Me devolvió la sonrisa.
—Y cada palabra que he dicho iba en serio.
La camarera apareció con nuestra comida justo en ese momento,
sonriendo e inclinándose sobre la mesa de un modo descarado que hizo que
se me revolvieran las tripas. Los huevos y el beicon que colocó frente a mí
ya no parecían tan apetecibles. Alargué primero la mano hacia la tostada.
No pude evitar volver a entornar los ojos mientras se marchaba
pavoneándose, contoneando las caderas para conseguir el máximo efecto.

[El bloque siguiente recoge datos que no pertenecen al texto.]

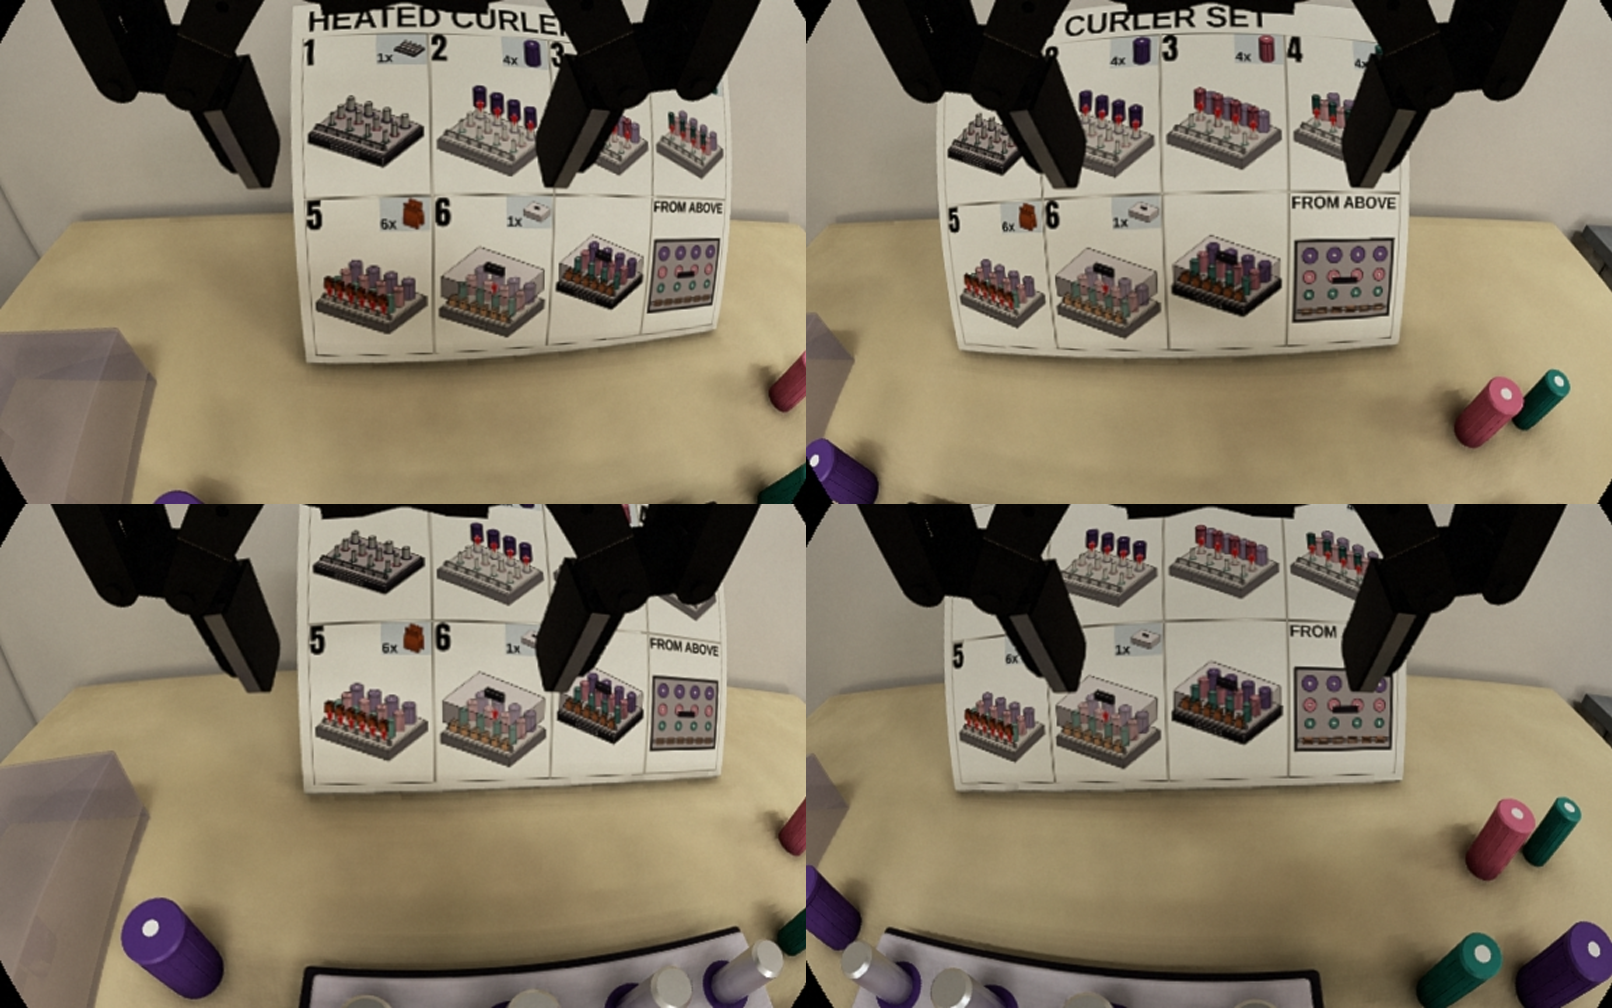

Pedro rio con suavidad y me tiró un beso.
—Hablemos un poco más de este plan tuyo cuando volvamos a Londres,
¿vale? Quiero disfrutar de nuestro tiempo aquí juntos el fin de semana, y
olvidar el mensaje de anoche, y pasarlo bien… —Y no pude evitar añadir
con un ligero tono mordaz—: Aunque contemplar cómo se te abalanzan las
mujeres no es que sea pasarlo bien que digamos.
Se rio con más fuerza.
—Bienvenida a mi mundo, nena. Dios, si ayuda a mi causa ponerte
celosa, quizá debería dar un poco más de alas a mis admiradoras —dijo
señalando en dirección a la camarera.
Le miré echando chispas por los ojos.
—Ni se te ocurra, Alfonso —contesté apuntando hacia su entrepierna
—. No ayudará para nada a tu causa ni a conseguir lo que tanto te gusta.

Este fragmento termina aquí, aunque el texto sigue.